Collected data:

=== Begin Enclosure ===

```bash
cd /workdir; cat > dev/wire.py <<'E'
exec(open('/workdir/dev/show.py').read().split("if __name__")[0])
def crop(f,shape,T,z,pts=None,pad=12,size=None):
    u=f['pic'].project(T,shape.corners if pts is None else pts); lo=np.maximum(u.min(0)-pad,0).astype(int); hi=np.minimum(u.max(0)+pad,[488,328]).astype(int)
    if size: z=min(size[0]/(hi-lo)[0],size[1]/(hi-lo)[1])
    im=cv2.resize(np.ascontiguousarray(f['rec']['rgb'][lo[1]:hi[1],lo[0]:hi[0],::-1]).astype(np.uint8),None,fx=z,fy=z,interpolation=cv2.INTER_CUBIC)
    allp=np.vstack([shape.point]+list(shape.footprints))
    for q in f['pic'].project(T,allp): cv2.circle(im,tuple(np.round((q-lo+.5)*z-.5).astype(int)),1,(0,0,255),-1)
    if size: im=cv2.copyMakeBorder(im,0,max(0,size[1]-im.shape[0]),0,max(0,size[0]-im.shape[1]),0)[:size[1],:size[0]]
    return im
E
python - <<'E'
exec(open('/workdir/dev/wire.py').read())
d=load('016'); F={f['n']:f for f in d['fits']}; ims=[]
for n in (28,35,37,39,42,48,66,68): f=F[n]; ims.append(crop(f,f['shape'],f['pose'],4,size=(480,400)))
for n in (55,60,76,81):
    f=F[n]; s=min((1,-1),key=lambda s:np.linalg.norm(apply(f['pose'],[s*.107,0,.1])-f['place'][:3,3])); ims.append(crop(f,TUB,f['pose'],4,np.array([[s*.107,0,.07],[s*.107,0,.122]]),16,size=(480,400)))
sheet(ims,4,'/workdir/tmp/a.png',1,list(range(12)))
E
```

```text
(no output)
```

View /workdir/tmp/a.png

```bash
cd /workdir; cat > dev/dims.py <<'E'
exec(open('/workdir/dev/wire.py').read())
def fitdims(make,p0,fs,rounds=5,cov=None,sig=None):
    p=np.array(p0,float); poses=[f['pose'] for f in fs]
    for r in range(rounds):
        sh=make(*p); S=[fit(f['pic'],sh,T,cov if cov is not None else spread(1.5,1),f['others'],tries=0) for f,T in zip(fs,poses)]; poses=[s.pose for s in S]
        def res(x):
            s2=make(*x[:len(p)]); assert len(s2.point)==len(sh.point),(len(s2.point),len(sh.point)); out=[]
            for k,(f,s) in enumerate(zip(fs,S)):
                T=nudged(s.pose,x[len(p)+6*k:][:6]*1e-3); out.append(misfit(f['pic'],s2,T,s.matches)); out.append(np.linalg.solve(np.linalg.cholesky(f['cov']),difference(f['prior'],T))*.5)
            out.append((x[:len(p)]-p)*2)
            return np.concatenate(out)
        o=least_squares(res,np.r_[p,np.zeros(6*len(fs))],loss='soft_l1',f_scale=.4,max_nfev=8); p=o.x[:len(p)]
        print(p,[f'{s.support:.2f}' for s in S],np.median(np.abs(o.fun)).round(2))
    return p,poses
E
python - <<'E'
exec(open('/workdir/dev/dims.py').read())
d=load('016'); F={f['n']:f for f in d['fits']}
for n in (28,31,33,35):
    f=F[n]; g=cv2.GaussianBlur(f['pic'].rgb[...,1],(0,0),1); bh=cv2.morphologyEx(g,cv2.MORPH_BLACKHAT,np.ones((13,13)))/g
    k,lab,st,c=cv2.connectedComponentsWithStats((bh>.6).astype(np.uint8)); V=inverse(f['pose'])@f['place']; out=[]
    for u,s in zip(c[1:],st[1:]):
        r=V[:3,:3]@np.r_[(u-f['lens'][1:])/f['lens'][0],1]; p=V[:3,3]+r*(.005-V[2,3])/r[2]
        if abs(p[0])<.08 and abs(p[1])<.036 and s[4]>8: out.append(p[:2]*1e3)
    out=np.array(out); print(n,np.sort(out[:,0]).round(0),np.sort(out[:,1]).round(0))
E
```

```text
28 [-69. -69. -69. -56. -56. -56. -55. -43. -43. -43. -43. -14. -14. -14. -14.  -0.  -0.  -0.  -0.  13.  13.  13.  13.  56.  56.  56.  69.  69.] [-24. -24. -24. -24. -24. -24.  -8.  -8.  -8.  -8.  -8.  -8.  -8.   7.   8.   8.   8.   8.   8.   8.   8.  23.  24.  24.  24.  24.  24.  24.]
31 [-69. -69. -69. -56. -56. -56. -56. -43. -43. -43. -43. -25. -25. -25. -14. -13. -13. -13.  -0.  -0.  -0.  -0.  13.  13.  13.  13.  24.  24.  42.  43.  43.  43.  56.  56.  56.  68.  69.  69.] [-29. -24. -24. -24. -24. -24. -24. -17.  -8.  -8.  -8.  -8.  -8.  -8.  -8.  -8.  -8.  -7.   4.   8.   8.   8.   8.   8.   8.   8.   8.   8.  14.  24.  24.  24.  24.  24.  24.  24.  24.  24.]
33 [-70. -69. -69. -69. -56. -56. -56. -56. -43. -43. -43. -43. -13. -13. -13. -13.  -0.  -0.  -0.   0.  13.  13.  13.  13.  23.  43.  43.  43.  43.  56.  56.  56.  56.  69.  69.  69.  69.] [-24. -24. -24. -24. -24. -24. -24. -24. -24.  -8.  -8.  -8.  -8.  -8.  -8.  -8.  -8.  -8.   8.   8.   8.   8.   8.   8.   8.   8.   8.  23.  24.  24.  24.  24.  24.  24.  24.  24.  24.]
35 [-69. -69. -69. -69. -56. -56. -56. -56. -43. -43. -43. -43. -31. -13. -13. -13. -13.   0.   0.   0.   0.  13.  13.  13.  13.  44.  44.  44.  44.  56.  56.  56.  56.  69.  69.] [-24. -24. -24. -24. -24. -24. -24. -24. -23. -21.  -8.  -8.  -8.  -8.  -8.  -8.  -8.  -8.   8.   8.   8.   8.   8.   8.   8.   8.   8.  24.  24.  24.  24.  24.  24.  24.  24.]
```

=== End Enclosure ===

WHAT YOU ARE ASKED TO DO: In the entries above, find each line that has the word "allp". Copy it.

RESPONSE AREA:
    allp=np.vstack([shape.point]+list(shape.footprints))
    for q in f['pic'].project(T,allp): cv2.circle(im,tuple(np.round((q-lo+.5)*z-.5).astype(int)),1,(0,0,255),-1)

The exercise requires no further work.